DALLAS — A seven-member panel studying high-speed rail service in north Texas plans to seek federal funding to begin development work on a line between Austin and Fort Worth, with possible extensions to Monterrey, Mexico and Oklahoma City.
The Commission for High-Speed Rail in Dallas/Fort Worth last week voted unanimously to apply for a $3 million grant from the Federal Railroad Administration for a route study. The north Texas rail panel was created earlier this year by the Texas Transportation Commission.
The proposed 200-mile line would parallel Interstate 35, with a possible stop in Waco, Texas. The line could later be extended to north to Oklahoma City and south to San Antonio and Laredo, Texas. Eventually, a segment across the international border at Laredo would terminate at the industrial city of Monterrey in northern Mexico.
Extending the proposed intrastate high-speed rail line into Mexico and across the Red River into Oklahoma could help the project qualify for federal funding, said Bill Meadows, chairman of the commission and a former Fort Worth city councilman.
"What began as a fuzzy concept is beginning to take shape and form," Meadows said at the commission's meeting in Dallas.
Meanwhile, the rail commission will use an earlier federal grant to study a bullet train link from Fort Worth to Dallas to connect the Austin-Fort Worth system with a privately financed high-speed line between Houston and Dallas. That 230-mile segment is expected to be completed by Texas Central Railway in 2021.
The cost of the proposed 30-mile high-speed connection between Fort Worth and Dallas, with a stop at the sports and entertainment district in Arlington, is estimated to cost $2.5 billion to $4 billion.
Construction of the San Antonio-Fort Worth high-speed rail line is years away, said Peter LeCody, president of the Dallas-based Texas Rail Advocates group, but the route study is a good start.
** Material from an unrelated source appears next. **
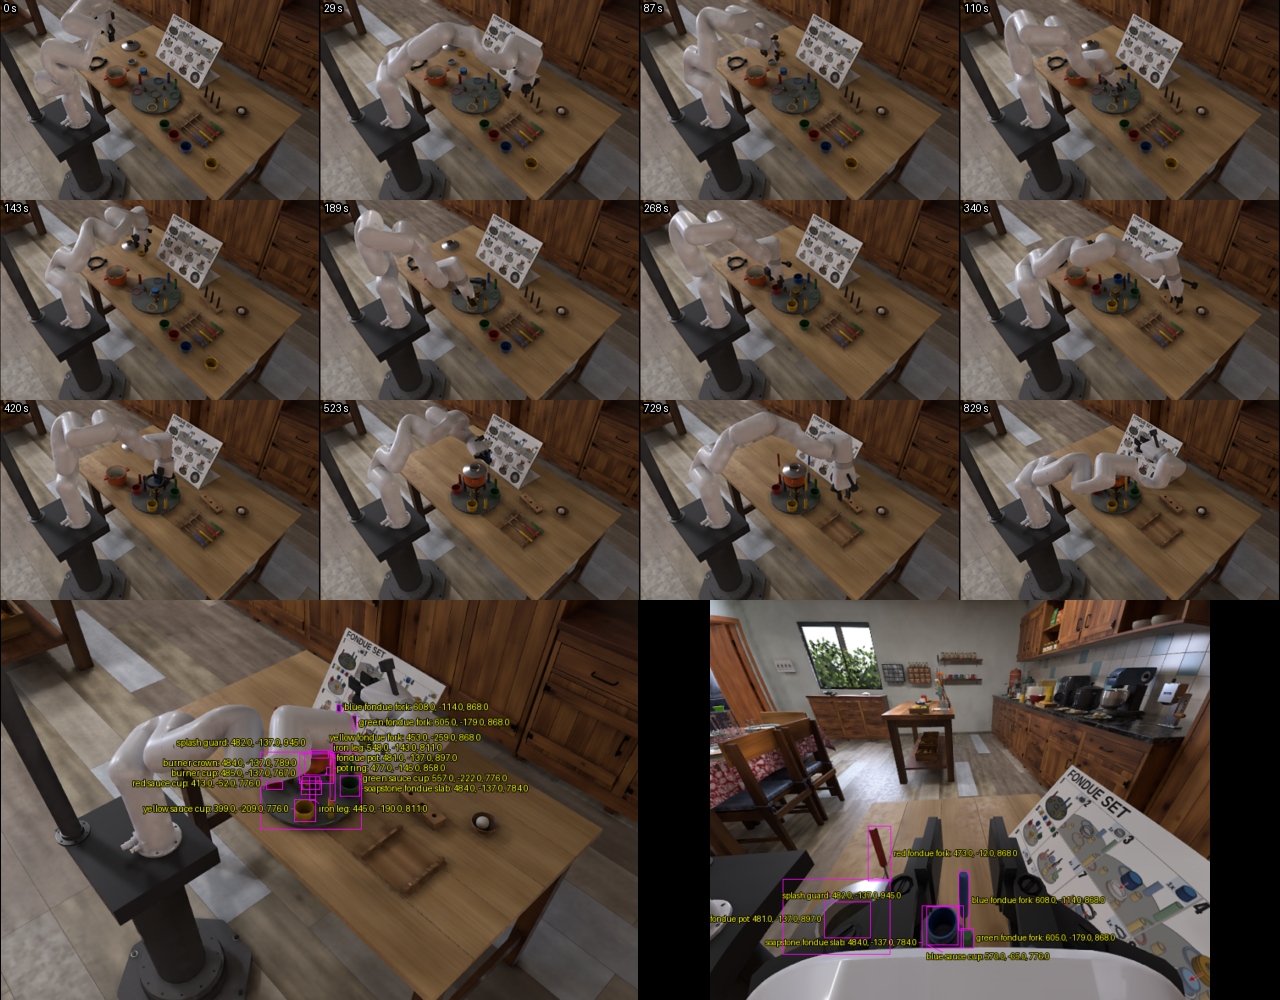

"There are plenty of signs that we're finally becoming a multimodal society in Texas," LeCody said, noting that Texas Department of Transportation did not even have a rail division until 2009.
There are no cost estimates yet for the proposed rail segment, he said, except that it will cost billions of dollars. The state may consider several options to help finance the project, LeCody said.
"It could lead to a private enterprise, a public-private partnership, or an all-public venture," he said.
Texas Department of Transportation has an 18-month study under way on the feasibility of a number of high-speed rail corridors in the state, said deputy executive director John Barton.
"The population of Texas is estimated to be doubling between now and the year 2050," Barton said. "We can't build our way out of those challenges with more roads and bridges only."
Ted Houghton, chairman of Texas Transportation Commission, said he was confident the Houston-Dallas proposal will become a reality. There will be a single stop at College Station between the two cities, he said.
The privately financed Houston-to-Dallas rail line that Texas Central Railway intends to build is expected to cost $10 billion. The company is working with Japan Central Railway Co. to use the same bullet train technology as the Japanese company uses on its high-speed line between Tokyo and Osaka.
The Houston-Dallas line will generate enough revenue to cover operating costs from the first day of service, said Robert Eckels, president of the Texas Central Railway and former chairman of the Harris County Toll Road Authority.
"We believe the market will support this project," said Eckels. "We have investors and lenders who believe that as well. We're not seeking state or federal grants or operating subsidies."